Dan Christmas, who has devoted most of his career working to better the lives of Mi’kmaw people, is the first Mi’kmaq to be appointed to the Senate.
Christmas, a senior advisor with the Membertou First Nation in Sydney, N.S. was one of nine people appointed as “non-partisan” senators by Prime Minister Justin Trudeau on Thursday. He said he received the phone call from the Prime Minister while he was attending his sister’s birthday party in Membertou Wednesday evening.
“Well, I was simply shocked,” Christmas, 60, recalled during a phone interview Thursday. “ In fact, I’m still trying to recollect parts of the conversation from the Prime Minister. I’m sure he told me important things,” he said.
Christmas said he immediately told his wife, Maliseet artist Arlene “Dozay” Christmas, before telling the rest of his family attending the birthday party.
“They’re all jumping up and down and crying and screaming, hugging each other,” Christmas recalled.
Christmas will join six other Indigenous people currently serving in the Senate including Justice Murray Sinclair, the former chair for the Truth and Reconciliation Commission.
Christmas advocating Mi’kmaw treaty rights for 40 years
Christmas, a band member with the Membertou First Nation, has spent his nearly 40-year career advocating for recognition of Mi’kmaw treaty rights as well as trying to improve the standard of living for people in his home community.
From 1982 until 1996, Christmas worked as the Director of Advisory Services for the Union of Nova Scotia Indians, a tribal council that represents six Mi’kmaw First Nations in Nova Scotia. While he was there, he helped with the organization’s political and legal strategy to defend Mi’kmaw treaty rights in the courts.
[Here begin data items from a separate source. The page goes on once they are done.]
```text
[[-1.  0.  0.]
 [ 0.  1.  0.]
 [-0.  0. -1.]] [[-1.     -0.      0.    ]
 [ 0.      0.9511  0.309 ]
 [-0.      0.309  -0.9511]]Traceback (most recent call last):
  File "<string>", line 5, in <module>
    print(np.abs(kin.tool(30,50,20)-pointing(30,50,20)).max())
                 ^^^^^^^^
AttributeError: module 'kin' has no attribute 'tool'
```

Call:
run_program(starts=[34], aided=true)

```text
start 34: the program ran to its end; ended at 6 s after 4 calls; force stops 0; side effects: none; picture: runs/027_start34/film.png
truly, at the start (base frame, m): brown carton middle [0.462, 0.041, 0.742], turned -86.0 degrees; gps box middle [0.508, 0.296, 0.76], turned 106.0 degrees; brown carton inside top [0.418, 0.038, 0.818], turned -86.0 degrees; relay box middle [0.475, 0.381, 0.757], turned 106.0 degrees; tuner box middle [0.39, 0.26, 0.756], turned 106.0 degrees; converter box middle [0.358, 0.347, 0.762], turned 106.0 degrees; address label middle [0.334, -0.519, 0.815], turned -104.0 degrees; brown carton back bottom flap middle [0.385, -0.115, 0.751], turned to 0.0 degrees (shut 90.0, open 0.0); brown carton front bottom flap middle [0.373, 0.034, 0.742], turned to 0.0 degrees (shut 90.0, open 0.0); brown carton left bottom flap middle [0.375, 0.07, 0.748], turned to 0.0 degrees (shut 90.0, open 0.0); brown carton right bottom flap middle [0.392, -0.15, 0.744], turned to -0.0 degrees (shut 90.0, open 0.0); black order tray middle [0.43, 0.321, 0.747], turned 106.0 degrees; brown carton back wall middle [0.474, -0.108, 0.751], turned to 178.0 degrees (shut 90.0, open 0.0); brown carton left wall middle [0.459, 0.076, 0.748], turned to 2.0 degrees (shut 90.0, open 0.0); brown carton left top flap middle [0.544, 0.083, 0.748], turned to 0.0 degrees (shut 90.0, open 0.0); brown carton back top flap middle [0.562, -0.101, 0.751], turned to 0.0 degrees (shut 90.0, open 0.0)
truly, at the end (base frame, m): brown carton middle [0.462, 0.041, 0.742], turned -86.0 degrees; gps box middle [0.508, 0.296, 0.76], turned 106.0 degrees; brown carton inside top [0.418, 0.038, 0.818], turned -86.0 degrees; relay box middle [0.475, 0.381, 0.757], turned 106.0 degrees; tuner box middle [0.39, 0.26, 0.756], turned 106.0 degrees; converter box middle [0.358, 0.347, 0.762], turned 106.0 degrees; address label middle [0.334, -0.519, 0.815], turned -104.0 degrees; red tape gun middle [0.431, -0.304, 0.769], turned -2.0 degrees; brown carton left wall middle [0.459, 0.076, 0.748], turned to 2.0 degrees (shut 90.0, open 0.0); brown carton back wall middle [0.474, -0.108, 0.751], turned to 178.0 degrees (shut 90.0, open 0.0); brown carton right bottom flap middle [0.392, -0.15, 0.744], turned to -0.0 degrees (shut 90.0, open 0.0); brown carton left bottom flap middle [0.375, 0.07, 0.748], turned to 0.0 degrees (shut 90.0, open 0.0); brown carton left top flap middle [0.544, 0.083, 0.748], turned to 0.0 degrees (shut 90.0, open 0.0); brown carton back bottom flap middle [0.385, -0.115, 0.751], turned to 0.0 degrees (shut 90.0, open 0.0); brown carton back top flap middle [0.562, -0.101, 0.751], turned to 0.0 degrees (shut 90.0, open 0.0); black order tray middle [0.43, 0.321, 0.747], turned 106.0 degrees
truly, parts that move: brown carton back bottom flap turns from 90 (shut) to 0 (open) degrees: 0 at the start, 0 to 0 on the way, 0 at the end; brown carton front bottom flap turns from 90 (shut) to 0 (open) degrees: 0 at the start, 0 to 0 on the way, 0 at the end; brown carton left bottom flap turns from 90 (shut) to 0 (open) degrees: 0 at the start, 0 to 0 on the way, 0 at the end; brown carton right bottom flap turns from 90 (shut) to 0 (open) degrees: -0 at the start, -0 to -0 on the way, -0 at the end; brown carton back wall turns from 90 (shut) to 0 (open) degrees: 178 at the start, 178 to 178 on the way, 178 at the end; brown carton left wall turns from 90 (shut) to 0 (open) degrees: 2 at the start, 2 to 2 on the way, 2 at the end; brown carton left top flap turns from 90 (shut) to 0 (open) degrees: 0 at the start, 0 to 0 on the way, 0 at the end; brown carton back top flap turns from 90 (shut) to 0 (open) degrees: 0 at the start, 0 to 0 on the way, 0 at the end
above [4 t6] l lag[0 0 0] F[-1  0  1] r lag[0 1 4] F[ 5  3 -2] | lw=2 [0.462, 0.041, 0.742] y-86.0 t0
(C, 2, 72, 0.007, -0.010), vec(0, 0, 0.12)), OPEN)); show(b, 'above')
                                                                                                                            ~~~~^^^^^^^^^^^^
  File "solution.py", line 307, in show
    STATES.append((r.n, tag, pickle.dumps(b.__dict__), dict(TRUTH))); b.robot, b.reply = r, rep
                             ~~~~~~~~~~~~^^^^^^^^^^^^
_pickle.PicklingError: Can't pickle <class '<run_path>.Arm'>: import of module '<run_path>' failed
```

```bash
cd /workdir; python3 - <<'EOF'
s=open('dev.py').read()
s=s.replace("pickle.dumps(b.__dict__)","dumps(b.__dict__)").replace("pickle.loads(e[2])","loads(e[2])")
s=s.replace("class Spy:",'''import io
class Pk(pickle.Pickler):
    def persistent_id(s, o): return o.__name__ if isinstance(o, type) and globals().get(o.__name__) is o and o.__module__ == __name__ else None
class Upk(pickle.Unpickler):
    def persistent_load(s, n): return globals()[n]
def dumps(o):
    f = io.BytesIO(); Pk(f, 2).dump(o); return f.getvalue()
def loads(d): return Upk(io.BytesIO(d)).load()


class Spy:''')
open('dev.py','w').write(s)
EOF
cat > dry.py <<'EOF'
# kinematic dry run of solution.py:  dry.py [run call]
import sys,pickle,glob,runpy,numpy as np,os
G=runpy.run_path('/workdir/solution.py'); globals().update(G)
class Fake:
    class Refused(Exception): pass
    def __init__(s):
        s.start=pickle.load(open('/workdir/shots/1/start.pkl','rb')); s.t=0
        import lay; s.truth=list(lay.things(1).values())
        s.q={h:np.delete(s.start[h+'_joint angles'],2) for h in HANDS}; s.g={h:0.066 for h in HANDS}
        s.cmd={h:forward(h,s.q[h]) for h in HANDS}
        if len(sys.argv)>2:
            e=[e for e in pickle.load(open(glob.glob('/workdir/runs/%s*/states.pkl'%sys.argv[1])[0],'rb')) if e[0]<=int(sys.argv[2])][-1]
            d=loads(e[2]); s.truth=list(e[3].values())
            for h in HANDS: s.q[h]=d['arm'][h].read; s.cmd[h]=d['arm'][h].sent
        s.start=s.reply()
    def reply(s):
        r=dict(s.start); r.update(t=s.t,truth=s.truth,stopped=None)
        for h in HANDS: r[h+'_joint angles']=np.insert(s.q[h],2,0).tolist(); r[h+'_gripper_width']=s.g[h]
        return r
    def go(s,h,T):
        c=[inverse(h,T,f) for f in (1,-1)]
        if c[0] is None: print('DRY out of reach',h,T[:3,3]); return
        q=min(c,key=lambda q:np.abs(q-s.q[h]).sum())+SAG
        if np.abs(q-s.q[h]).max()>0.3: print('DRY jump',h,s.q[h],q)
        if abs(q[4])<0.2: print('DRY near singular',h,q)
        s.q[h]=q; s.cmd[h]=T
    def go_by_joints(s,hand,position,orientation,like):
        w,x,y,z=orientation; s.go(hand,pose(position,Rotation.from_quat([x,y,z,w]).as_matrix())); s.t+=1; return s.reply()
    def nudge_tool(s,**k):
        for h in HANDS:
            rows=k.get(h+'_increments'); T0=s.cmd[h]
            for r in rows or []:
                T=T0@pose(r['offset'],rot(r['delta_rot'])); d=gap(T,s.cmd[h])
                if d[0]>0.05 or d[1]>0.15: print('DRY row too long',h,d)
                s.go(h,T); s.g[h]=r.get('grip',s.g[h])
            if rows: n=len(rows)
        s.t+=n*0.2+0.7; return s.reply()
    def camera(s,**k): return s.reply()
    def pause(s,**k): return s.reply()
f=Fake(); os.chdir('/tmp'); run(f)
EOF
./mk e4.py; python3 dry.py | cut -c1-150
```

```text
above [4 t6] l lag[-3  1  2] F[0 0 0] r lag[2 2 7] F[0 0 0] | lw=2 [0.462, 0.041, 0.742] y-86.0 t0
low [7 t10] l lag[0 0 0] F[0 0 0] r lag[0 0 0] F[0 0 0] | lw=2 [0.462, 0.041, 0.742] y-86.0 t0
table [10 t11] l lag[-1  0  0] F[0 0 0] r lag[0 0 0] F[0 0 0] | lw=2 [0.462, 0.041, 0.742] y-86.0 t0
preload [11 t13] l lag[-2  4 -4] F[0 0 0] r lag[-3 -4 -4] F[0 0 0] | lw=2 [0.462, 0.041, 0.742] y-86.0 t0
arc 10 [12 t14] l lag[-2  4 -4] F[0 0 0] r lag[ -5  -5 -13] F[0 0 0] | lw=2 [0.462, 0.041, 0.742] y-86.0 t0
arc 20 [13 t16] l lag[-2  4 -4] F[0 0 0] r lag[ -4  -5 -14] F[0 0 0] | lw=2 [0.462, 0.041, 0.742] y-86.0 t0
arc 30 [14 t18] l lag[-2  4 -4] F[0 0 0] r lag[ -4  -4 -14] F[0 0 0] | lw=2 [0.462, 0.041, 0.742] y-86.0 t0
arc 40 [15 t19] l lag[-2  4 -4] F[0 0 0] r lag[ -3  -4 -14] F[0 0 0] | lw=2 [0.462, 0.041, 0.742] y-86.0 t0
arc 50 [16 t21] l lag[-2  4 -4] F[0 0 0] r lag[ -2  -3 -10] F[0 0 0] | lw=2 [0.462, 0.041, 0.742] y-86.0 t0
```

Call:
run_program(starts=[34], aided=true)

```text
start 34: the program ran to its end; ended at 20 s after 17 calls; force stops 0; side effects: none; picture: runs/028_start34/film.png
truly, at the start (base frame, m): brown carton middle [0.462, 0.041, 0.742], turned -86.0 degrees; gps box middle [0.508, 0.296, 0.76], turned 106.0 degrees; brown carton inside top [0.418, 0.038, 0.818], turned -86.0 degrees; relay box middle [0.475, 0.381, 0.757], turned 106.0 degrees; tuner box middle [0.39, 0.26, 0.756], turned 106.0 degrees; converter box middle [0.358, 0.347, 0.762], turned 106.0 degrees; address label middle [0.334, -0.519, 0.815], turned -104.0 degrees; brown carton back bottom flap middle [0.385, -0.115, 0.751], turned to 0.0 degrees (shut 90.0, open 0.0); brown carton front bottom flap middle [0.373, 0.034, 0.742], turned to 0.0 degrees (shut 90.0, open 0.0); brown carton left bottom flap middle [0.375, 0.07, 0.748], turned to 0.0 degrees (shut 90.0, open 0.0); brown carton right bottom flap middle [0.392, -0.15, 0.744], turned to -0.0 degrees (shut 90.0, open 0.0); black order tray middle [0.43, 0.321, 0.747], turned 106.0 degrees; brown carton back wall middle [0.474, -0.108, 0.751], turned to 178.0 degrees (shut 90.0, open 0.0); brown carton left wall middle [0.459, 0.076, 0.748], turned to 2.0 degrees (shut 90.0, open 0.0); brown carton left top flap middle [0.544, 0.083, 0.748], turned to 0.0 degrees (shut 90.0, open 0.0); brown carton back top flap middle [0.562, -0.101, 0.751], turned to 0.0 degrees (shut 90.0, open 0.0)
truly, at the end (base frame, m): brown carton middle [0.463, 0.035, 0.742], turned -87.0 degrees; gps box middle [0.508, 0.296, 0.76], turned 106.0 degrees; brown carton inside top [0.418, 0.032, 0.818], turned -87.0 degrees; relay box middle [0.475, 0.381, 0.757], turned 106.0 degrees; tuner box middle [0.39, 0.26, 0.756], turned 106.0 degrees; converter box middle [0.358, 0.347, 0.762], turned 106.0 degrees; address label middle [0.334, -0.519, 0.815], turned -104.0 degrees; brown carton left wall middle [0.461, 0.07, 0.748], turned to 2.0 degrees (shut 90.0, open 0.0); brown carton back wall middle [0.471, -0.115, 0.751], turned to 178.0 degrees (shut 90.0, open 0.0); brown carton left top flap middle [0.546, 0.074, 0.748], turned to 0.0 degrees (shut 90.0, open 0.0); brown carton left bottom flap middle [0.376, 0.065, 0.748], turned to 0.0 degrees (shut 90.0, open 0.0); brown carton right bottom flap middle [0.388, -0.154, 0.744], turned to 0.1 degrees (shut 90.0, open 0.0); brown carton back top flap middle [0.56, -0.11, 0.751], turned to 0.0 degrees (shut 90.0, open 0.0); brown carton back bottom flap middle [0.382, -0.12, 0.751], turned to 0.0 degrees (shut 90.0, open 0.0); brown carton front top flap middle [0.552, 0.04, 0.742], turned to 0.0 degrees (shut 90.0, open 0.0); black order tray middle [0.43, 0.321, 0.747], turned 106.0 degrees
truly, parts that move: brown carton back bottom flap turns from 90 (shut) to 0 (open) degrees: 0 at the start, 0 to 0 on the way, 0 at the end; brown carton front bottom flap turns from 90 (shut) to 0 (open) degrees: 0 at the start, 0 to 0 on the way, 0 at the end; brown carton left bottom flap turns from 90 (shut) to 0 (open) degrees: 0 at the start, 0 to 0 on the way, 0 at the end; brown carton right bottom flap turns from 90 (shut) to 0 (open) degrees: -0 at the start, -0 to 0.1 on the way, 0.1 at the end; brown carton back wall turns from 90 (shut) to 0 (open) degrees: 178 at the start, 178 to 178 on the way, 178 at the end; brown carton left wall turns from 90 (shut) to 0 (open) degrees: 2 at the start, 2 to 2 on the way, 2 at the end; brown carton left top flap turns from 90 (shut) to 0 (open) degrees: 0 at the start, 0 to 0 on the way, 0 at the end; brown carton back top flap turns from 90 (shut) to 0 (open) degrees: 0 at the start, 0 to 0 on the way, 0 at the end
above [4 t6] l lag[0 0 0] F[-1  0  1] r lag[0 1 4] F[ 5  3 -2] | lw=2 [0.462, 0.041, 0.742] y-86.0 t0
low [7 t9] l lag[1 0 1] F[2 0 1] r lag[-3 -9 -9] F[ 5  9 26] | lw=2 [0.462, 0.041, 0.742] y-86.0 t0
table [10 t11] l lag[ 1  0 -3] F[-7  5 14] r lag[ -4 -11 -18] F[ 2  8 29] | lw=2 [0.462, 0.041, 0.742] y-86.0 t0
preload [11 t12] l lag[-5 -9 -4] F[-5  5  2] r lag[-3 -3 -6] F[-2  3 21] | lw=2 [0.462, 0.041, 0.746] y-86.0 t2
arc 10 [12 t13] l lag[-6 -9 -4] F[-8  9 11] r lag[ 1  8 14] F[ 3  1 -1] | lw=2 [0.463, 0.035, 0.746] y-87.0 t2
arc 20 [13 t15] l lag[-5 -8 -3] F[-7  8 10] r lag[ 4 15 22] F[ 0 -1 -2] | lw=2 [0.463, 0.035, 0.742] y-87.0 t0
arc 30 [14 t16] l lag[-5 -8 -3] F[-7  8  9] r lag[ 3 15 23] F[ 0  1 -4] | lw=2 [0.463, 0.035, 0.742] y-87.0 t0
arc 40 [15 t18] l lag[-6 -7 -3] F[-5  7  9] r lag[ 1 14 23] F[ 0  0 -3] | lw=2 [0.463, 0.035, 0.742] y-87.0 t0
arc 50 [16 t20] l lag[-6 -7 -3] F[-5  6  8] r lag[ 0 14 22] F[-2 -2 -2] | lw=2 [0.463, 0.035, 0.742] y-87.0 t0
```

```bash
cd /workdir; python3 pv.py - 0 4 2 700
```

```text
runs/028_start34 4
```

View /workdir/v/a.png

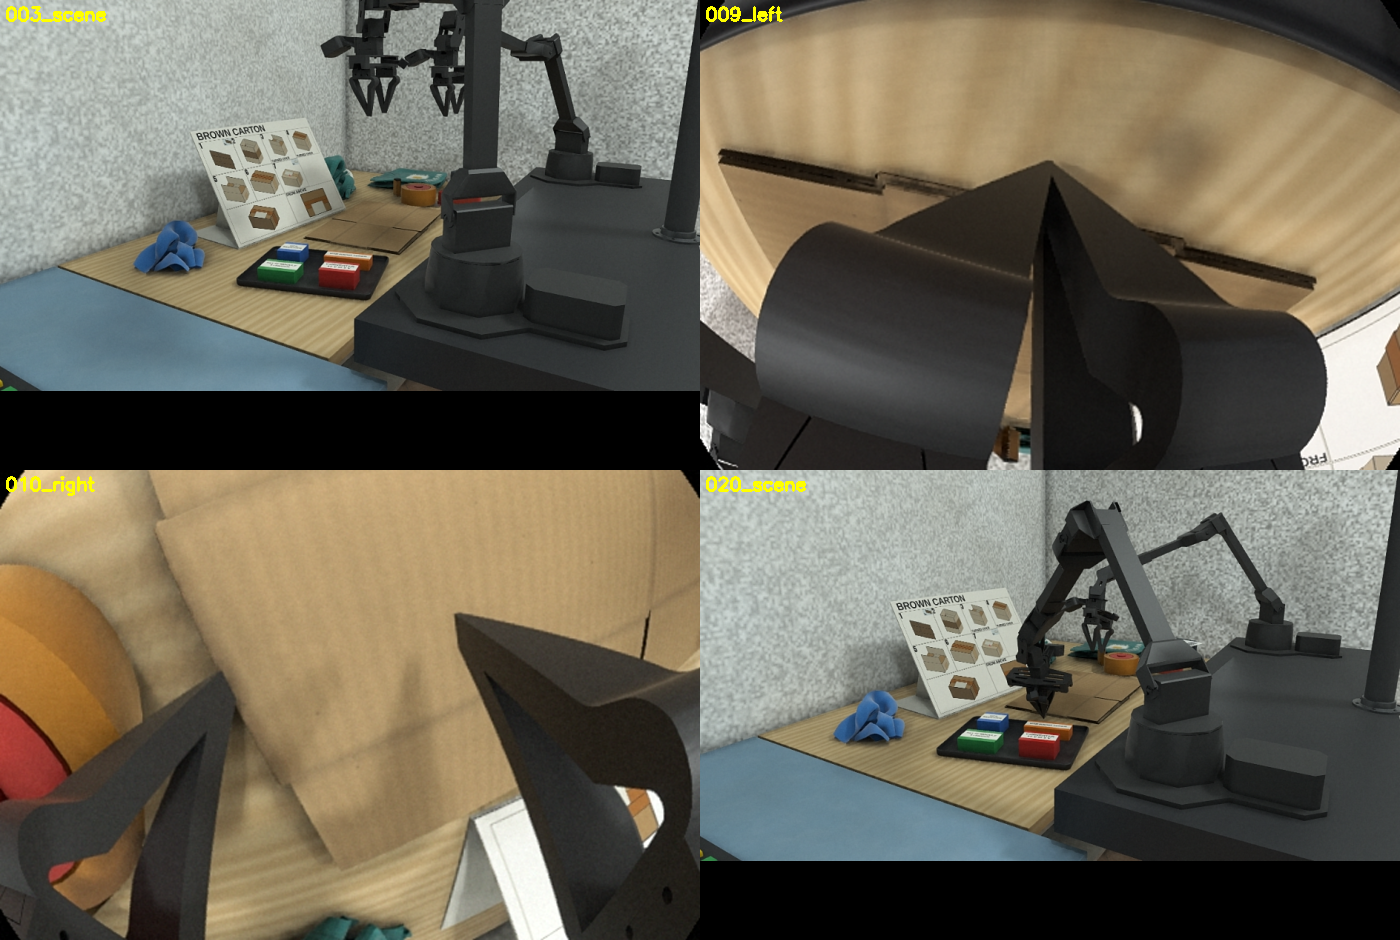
Two notable court cases that UNSI took on while Christmas worked there was the James Simon hunting case and the Donald Marshall, Jr., commercial fishing case. Both cases reached the Supreme Court of Canada in 1985 and 1999 respectively.
In both cases, the highest court ruled that Mi’kmaq people had a right to hunt as well as catch and sell fish for a living under the Peace and Friendship treaties signed between the Mi’kmaq and the British Crown in the 1700s.
In 1996, Christmas left UNSI to become a senior advisor for the Membertou First Nation. In the 20 years he has served in that position, he is credited for playing a key role in helping his band get out of debt and become a successful organization with profitable band-owned businesses.
In 2005, he received an honorary Doctor of Law Degree from Dalhousie University.
Christmas hopes to be a role model for Mi’kmaq youth by becoming the first Mi’kmaq to serve on the Senate.
“I think we can be role models to young people in the professions we do. It could be engineering. It could be journalism. It could be being a social worker or a teacher,” Christmas explained.
“The profession I wanted to be in and to (role) model and to show people is I’m going to be a senator and I hope others will think of that and realize that in their lives, the work that they do, they too can become senators,” he said.
In the meantime, Christmas said he is looking forward to playing a role in reforming the upper chamber as a non-partisan senator. He is also wants a role in rebuilding the relationship between government and Indigenous Canadians.
“I think I can bring a lot of my experience, my knowledge, my expertise to try to make that agenda a reality,” he said.